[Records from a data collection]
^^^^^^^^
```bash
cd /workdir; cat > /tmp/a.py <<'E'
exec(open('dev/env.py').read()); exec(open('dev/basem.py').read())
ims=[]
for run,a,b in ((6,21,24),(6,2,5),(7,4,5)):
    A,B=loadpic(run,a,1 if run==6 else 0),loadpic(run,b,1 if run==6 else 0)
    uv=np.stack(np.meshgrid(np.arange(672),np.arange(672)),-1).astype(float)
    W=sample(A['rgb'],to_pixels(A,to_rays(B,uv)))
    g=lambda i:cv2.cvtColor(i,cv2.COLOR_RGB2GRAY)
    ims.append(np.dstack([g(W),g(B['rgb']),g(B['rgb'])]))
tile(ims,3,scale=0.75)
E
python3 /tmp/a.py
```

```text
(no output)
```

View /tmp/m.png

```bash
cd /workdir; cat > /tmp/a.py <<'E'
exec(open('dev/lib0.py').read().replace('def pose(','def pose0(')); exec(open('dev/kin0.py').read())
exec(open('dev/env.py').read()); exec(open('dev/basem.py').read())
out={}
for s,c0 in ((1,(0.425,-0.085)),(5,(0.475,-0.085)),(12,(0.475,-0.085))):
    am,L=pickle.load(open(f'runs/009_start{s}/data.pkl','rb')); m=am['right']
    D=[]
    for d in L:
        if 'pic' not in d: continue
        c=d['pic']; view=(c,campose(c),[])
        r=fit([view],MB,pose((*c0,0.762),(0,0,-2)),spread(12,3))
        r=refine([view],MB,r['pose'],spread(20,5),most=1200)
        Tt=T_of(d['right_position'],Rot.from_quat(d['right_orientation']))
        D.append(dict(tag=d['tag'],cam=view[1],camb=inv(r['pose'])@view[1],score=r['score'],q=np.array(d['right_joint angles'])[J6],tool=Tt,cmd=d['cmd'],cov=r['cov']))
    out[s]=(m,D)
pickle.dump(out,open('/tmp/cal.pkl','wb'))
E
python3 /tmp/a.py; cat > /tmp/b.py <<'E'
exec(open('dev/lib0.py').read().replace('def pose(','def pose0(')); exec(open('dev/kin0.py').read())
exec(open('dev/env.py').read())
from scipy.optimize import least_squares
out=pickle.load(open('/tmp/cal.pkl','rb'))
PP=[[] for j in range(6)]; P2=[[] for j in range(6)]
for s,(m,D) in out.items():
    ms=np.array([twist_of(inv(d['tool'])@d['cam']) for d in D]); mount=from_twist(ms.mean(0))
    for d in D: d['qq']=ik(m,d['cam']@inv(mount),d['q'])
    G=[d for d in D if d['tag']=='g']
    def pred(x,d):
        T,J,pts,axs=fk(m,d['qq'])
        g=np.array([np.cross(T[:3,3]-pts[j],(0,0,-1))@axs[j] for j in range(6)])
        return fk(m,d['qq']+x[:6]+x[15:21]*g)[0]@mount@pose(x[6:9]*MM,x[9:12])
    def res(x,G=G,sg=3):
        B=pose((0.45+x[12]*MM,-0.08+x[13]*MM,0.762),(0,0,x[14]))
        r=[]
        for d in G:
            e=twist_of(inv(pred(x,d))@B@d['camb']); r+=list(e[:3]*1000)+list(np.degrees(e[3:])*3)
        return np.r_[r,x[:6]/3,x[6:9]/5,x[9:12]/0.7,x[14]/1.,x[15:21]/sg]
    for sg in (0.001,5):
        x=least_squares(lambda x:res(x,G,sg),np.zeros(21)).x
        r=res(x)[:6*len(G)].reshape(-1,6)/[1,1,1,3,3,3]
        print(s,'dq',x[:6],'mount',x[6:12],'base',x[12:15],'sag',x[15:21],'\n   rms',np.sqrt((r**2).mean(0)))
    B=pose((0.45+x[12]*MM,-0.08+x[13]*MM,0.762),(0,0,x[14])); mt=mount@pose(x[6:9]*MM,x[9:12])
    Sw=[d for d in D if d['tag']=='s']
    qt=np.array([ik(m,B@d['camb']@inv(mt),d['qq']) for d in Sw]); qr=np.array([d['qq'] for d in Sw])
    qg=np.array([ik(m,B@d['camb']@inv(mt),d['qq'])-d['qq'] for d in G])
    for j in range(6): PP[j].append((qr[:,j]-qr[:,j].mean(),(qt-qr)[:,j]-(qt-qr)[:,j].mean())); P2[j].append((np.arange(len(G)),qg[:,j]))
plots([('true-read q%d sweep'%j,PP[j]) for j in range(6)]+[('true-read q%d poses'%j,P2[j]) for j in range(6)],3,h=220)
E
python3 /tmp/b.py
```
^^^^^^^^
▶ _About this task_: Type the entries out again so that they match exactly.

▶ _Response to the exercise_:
```bash
cd /workdir; cat > /tmp/a.py <<'E'
exec(open('dev/env.py').read()); exec(open('dev/basem.py').read())
ims=[]
for run,a,b in ((6,21,24),(6,2,5),(7,4,5)):
    A,B=loadpic(run,a,1 if run==6 else 0),loadpic(run,b,1 if run==6 else 0)
    uv=np.stack(np.meshgrid(np.arange(672),np.arange(672)),-1).astype(float)
    W=sample(A['rgb'],to_pixels(A,to_rays(B,uv)))
    g=lambda i:cv2.cvtColor(i,cv2.COLOR_RGB2GRAY)
    ims.append(np.dstack([g(W),g(B['rgb']),g(B['rgb'])]))
tile(ims,3,scale=0.75)
E
python3 /tmp/a.py
```

```text
(no output)
```

View /tmp/m.png

```bash
cd /workdir; cat > /tmp/a.py <<'E'
exec(open('dev/lib0.py').read().replace('def pose(','def pose0(')); exec(open('dev/kin0.py').read())
exec(open('dev/env.py').read()); exec(open('dev/basem.py').read())
out={}
for s,c0 in ((1,(0.425,-0.085)),(5,(0.475,-0.085)),(12,(0.475,-0.085))):
    am,L=pickle.load(open(f'runs/009_start{s}/data.pkl','rb')); m=am['right']
    D=[]
    for d in L:
        if 'pic' not in d: continue
        c=d['pic']; view=(c,campose(c),[])
        r=fit([view],MB,pose((*c0,0.762),(0,0,-2)),spread(12,3))
        r=refine([view],MB,r['pose'],spread(20,5),most=1200)
        Tt=T_of(d['right_position'],Rot.from_quat(d['right_orientation']))
        D.append(dict(tag=d['tag'],cam=view[1],camb=inv(r['pose'])@view[1],score=r['score'],q=np.array(d['right_joint angles'])[J6],tool=Tt,cmd=d['cmd'],cov=r['cov']))
    out[s]=(m,D)
pickle.dump(out,open('/tmp/cal.pkl','wb'))
E
python3 /tmp/a.py; cat > /tmp/b.py <<'E'
exec(open('dev/lib0.py').read().replace('def pose(','def pose0(')); exec(open('dev/kin0.py').read())
exec(open('dev/env.py').read())
from scipy.optimize import least_squares
out=pickle.load(open('/tmp/cal.pkl','rb'))
PP=[[] for j in range(6)]; P2=[[] for j in range(6)]
for s,(m,D) in out.items():
    ms=np.array([twist_of(inv(d['tool'])@d['cam']) for d in D]); mount=from_twist(ms.mean(0))
    for d in D: d['qq']=ik(m,d['cam']@inv(mount),d['q'])
    G=[d for d in D if d['tag']=='g']
    def pred(x,d):
        T,J,pts,axs=fk(m,d['qq'])
        g=np.array([np.cross(T[:3,3]-pts[j],(0,0,-1))@axs[j] for j in range(6)])
        return fk(m,d['qq']+x[:6]+x[15:21]*g)[0]@mount@pose(x[6:9]*MM,x[9:12])
    def res(x,G=G,sg=3):
        B=pose((0.45+x[12]*MM,-0.08+x[13]*MM,0.762),(0,0,x[14]))
        r=[]
        for d in G:
            e=twist_of(inv(pred(x,d))@B@d['camb']); r+=list(e[:3]*1000)+list(np.degrees(e[3:])*3)
        return np.r_[r,x[:6]/3,x[6:9]/5,x[9:12]/0.7,x[14]/1.,x[15:21]/sg]
    for sg in (0.001,5):
        x=least_squares(lambda x:res(x,G,sg),np.zeros(21)).x
        r=res(x)[:6*len(G)].reshape(-1,6)/[1,1,1,3,3,3]
        print(s,'dq',x[:6],'mount',x[6:12],'base',x[12:15],'sag',x[15:21],'\n   rms',np.sqrt((r**2).mean(0)))
    B=pose((0.45+x[12]*MM,-0.08+x[13]*MM,0.762),(0,0,x[14])); mt=mount@pose(x[6:9]*MM,x[9:12])
    Sw=[d for d in D if d['tag']=='s']
    qt=np.array([ik(m,B@d['camb']@inv(mt),d['qq']) for d in Sw]); qr=np.array([d['qq'] for d in Sw])
    qg=np.array([ik(m,B@d['camb']@inv(mt),d['qq'])-d['qq'] for d in G])
    for j in range(6): PP[j].append((qr[:,j]-qr[:,j].mean(),(qt-qr)[:,j]-(qt-qr)[:,j].mean())); P2[j].append((np.arange(len(G)),qg[:,j]))
plots([('true-read q%d sweep'%j,PP[j]) for j in range(6)]+[('true-read q%d poses'%j,P2[j]) for j in range(6)],3,h=220)
E
python3 /tmp/b.py
```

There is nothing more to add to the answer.